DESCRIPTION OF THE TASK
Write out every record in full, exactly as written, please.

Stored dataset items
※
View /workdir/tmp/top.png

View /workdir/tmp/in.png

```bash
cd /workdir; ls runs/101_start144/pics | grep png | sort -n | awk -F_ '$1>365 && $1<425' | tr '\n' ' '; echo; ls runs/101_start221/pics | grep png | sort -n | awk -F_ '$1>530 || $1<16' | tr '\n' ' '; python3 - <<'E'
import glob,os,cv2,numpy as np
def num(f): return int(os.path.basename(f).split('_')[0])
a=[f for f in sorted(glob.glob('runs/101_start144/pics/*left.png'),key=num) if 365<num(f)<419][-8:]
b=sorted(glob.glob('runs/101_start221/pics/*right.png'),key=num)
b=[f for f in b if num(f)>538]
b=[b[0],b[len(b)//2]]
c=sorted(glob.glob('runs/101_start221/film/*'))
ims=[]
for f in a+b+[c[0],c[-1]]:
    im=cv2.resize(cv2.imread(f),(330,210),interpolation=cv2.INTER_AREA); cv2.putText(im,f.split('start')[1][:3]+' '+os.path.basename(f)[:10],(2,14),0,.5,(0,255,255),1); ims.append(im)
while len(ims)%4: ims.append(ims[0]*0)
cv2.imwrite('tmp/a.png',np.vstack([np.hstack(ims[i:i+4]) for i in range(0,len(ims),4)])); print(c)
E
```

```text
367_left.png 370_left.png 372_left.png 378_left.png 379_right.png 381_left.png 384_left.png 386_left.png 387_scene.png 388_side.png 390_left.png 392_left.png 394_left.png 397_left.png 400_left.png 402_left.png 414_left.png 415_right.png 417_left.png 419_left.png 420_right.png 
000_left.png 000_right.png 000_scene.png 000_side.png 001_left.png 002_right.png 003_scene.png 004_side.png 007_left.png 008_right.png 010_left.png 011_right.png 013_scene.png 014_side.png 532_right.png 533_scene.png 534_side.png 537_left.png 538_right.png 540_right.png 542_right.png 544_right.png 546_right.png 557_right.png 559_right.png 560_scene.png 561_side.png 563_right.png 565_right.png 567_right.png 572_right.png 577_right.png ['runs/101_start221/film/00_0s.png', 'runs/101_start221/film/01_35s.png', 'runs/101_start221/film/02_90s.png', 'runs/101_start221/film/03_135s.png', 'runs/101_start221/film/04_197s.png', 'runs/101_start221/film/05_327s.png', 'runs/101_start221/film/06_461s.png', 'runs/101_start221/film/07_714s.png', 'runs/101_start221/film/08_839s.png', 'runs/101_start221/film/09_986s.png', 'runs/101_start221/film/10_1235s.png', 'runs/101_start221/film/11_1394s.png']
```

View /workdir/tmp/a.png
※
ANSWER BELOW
View /workdir/tmp/top.png

View /workdir/tmp/in.png

```bash
cd /workdir; ls runs/101_start144/pics | grep png | sort -n | awk -F_ '$1>365 && $1<425' | tr '\n' ' '; echo; ls runs/101_start221/pics | grep png | sort -n | awk -F_ '$1>530 || $1<16' | tr '\n' ' '; python3 - <<'E'
import glob,os,cv2,numpy as np
def num(f): return int(os.path.basename(f).split('_')[0])
a=[f for f in sorted(glob.glob('runs/101_start144/pics/*left.png'),key=num) if 365<num(f)<419][-8:]
b=sorted(glob.glob('runs/101_start221/pics/*right.png'),key=num)
b=[f for f in b if num(f)>538]
b=[b[0],b[len(b)//2]]
c=sorted(glob.glob('runs/101_start221/film/*'))
ims=[]
for f in a+b+[c[0],c[-1]]:
    im=cv2.resize(cv2.imread(f),(330,210),interpolation=cv2.INTER_AREA); cv2.putText(im,f.split('start')[1][:3]+' '+os.path.basename(f)[:10],(2,14),0,.5,(0,255,255),1); ims.append(im)
while len(ims)%4: ims.append(ims[0]*0)
cv2.imwrite('tmp/a.png',np.vstack([np.hstack(ims[i:i+4]) for i in range(0,len(ims),4)])); print(c)
E
```

```text
367_left.png 370_left.png 372_left.png 378_left.png 379_right.png 381_left.png 384_left.png 386_left.png 387_scene.png 388_side.png 390_left.png 392_left.png 394_left.png 397_left.png 400_left.png 402_left.png 414_left.png 415_right.png 417_left.png 419_left.png 420_right.png 
000_left.png 000_right.png 000_scene.png 000_side.png 001_left.png 002_right.png 003_scene.png 004_side.png 007_left.png 008_right.png 010_left.png 011_right.png 013_scene.png 014_side.png 532_right.png 533_scene.png 534_side.png 537_left.png 538_right.png 540_right.png 542_right.png 544_right.png 546_right.png 557_right.png 559_right.png 560_scene.png 561_side.png 563_right.png 565_right.png 567_right.png 572_right.png 577_right.png ['runs/101_start221/film/00_0s.png', 'runs/101_start221/film/01_35s.png', 'runs/101_start221/film/02_90s.png', 'runs/101_start221/film/03_135s.png', 'runs/101_start221/film/04_197s.png', 'runs/101_start221/film/05_327s.png', 'runs/101_start221/film/06_461s.png', 'runs/101_start221/film/07_714s.png', 'runs/101_start221/film/08_839s.png', 'runs/101_start221/film/09_986s.png', 'runs/101_start221/film/10_1235s.png', 'runs/101_start221/film/11_1394s.png']
```

View /workdir/tmp/a.png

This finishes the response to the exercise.